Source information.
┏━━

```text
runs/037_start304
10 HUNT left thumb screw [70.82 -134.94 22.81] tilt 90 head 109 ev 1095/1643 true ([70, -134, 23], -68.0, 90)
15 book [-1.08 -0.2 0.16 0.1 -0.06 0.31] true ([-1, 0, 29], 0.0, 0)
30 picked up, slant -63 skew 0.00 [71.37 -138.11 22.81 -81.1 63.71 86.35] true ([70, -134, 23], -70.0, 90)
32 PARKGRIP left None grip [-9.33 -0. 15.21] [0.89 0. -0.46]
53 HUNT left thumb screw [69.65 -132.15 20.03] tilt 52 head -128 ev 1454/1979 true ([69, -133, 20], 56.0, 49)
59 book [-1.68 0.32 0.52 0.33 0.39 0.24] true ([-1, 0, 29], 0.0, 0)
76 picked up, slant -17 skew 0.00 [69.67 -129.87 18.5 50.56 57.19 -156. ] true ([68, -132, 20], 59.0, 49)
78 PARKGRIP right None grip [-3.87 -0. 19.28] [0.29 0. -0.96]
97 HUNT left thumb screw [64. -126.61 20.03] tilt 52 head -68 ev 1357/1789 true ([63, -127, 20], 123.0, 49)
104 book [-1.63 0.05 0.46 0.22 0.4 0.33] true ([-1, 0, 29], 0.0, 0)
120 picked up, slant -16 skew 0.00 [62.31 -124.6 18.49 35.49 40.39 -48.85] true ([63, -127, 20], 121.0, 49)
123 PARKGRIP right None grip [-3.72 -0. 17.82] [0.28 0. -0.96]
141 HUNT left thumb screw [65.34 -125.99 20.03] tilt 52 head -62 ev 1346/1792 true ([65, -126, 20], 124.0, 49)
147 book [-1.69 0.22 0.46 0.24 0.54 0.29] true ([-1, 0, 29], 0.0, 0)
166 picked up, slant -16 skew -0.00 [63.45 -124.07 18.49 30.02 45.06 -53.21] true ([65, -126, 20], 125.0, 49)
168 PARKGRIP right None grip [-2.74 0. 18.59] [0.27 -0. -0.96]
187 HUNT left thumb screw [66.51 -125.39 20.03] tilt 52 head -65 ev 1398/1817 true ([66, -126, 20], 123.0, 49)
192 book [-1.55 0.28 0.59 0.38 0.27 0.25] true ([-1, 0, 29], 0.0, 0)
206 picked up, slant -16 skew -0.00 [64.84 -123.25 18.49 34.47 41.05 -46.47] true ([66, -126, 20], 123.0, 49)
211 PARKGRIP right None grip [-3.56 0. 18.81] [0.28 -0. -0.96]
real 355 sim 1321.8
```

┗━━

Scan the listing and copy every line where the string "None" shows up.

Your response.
32 PARKGRIP left None grip [-9.33 -0. 15.21] [0.89 0. -0.46]
78 PARKGRIP right None grip [-3.87 -0. 19.28] [0.29 0. -0.96]
123 PARKGRIP right None grip [-3.72 -0. 17.82] [0.28 0. -0.96]
168 PARKGRIP right None grip [-2.74 0. 18.59] [0.27 -0. -0.96]
211 PARKGRIP right None grip [-3.56 0. 18.81] [0.28 -0. -0.96]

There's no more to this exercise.